INFOLUWUK – Demi menekan jumlah kasus demam berdarah dengue (DBD), Dinas Kesehatan Kabupaten Banggai mengintensifkan Gerakan Jumantik (juru pemantau jentik) hingga ke lingkungan sekolah.
Keterlibatan para siswa dalam pencegahan DBD diwujudkan melalui inovasi Si Batik Maleo, akronim dari Siswa Berantas Jentik dan Memantau Lingkungan Sekolah.
Inovasi ini diharapkan dapat memperkuat peran siswa menjadi agen pencegah berkembangnya nyamuk Aedes Aegypti penyebab DBD.
Implementasi dari gerakan ini dibahas dalam rapat koordinasi bertajuk Penguatan Gerakan Jumantik Lingkungan dan Implementasi Inovasi Si Batik Maleo tingkat Kabupaten Banggai tahun 2024 pada Senin, 2 September 2024.
Penjabat Sekda Banggai Ramli Tongko, mengatakan, masalah DBD tak hanya berdampak pada masalah klinis individu, tetapi juga pada kehidupan sosial dan ekonomi masyarakat.

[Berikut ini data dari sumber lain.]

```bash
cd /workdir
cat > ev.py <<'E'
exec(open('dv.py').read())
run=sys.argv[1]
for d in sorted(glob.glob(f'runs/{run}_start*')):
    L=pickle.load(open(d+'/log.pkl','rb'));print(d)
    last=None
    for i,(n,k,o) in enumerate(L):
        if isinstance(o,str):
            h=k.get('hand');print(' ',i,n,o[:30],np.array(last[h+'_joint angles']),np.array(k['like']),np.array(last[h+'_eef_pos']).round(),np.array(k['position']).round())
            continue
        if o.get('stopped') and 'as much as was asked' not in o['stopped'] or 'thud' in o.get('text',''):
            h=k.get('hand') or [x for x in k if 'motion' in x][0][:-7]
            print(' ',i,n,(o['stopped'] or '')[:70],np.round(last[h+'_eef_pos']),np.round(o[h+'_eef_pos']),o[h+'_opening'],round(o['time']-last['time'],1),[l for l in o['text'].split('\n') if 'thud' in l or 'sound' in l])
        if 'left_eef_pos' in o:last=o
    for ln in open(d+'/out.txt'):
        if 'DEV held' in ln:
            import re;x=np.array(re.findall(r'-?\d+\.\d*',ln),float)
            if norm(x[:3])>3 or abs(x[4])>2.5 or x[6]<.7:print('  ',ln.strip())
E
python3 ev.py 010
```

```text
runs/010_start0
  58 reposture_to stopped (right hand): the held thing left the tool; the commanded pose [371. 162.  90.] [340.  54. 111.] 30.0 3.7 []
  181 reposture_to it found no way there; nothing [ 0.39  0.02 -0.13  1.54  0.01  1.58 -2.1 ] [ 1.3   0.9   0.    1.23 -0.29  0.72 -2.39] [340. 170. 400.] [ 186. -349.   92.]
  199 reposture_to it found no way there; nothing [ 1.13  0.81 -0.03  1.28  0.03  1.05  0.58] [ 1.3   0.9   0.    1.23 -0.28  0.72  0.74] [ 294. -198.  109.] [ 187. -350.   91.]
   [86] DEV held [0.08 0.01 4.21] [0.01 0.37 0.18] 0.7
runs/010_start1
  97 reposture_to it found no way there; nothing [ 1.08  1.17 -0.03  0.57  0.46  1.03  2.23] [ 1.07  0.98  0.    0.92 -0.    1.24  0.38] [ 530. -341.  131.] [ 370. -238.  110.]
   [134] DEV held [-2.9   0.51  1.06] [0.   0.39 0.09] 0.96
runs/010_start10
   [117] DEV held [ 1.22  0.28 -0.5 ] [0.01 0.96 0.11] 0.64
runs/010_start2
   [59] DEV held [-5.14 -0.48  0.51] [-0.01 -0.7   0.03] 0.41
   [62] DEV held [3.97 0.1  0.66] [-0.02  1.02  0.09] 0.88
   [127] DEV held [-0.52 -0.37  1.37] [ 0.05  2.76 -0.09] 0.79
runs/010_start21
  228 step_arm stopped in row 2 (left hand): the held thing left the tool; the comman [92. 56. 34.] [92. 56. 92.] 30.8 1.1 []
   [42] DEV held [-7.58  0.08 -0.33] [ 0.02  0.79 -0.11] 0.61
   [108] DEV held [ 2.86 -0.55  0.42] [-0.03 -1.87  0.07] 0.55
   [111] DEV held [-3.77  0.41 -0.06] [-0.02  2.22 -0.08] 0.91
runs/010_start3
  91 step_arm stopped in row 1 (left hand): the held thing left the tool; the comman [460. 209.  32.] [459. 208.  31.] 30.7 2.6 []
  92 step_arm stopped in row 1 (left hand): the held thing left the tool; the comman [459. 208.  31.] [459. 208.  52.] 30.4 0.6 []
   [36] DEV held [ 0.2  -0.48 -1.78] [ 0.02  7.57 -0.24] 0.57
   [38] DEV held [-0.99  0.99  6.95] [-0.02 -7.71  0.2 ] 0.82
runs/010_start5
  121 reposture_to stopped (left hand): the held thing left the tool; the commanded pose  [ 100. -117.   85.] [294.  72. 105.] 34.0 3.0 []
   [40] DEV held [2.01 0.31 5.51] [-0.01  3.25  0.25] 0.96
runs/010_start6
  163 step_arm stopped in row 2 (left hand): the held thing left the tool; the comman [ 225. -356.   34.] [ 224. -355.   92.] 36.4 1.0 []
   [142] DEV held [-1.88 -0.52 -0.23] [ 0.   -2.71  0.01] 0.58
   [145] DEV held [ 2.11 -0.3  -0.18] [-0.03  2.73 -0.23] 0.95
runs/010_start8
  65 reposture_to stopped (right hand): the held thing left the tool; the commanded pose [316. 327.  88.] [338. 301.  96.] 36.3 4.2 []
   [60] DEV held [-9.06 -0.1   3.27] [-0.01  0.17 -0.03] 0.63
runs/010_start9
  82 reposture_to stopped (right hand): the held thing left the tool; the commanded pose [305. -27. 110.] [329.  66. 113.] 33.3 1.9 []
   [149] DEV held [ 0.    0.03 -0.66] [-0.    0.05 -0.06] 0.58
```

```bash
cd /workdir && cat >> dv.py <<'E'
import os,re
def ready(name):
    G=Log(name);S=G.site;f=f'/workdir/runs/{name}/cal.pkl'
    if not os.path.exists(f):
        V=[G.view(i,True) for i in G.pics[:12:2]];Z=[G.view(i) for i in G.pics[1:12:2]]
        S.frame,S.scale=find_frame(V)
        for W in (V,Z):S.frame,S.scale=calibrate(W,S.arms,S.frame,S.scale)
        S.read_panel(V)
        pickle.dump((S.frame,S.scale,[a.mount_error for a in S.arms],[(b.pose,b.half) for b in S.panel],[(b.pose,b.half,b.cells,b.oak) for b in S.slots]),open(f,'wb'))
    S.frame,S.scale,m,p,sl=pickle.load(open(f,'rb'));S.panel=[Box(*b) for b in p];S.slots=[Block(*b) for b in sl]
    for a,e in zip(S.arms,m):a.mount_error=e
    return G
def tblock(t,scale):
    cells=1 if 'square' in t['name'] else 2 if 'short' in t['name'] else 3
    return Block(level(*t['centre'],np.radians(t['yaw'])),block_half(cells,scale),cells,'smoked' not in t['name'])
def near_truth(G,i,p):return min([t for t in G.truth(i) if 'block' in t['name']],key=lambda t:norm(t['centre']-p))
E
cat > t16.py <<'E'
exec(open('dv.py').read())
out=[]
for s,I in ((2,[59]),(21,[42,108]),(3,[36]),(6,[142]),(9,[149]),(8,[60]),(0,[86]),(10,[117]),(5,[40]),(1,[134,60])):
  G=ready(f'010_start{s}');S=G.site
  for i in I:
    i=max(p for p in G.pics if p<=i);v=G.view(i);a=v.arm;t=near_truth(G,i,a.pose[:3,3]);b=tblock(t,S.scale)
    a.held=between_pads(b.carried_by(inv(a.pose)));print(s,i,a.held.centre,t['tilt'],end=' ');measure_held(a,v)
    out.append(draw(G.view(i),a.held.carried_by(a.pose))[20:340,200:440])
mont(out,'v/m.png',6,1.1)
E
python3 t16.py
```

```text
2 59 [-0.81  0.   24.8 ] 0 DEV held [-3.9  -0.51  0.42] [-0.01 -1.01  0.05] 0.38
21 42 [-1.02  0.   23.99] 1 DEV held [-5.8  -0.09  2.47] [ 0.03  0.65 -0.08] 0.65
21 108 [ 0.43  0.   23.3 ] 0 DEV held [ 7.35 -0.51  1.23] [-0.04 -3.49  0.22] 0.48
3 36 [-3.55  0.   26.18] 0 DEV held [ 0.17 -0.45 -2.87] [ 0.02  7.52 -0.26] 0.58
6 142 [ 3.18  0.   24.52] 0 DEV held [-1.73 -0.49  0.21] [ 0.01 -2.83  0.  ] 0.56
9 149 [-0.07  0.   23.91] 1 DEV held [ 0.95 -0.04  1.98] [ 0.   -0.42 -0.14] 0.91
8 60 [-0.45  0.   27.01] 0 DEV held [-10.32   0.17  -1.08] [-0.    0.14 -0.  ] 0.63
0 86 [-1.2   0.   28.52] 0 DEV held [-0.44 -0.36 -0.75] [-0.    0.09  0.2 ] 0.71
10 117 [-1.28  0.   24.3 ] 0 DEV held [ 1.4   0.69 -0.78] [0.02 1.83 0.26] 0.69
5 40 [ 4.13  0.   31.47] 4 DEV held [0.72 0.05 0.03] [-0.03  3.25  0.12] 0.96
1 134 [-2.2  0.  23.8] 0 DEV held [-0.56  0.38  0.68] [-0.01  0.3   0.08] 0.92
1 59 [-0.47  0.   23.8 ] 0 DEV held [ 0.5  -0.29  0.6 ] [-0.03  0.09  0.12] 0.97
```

Karena itu, penanganannya pun tidak bisa mengandalkan pada organisasi kesehatan semata, tetapi membutuhkan peran aktif masyarakat lintas sektor.
“Melalui program ini, para siswa diharapkan tidak hanya memperoleh pengetahuan tentang pentingnya kebersihan lingkungan, tetapi juga menjadi pelopor dalam praktik hidup sehat di lingkungan sekitar mereka,” ujar Ramli.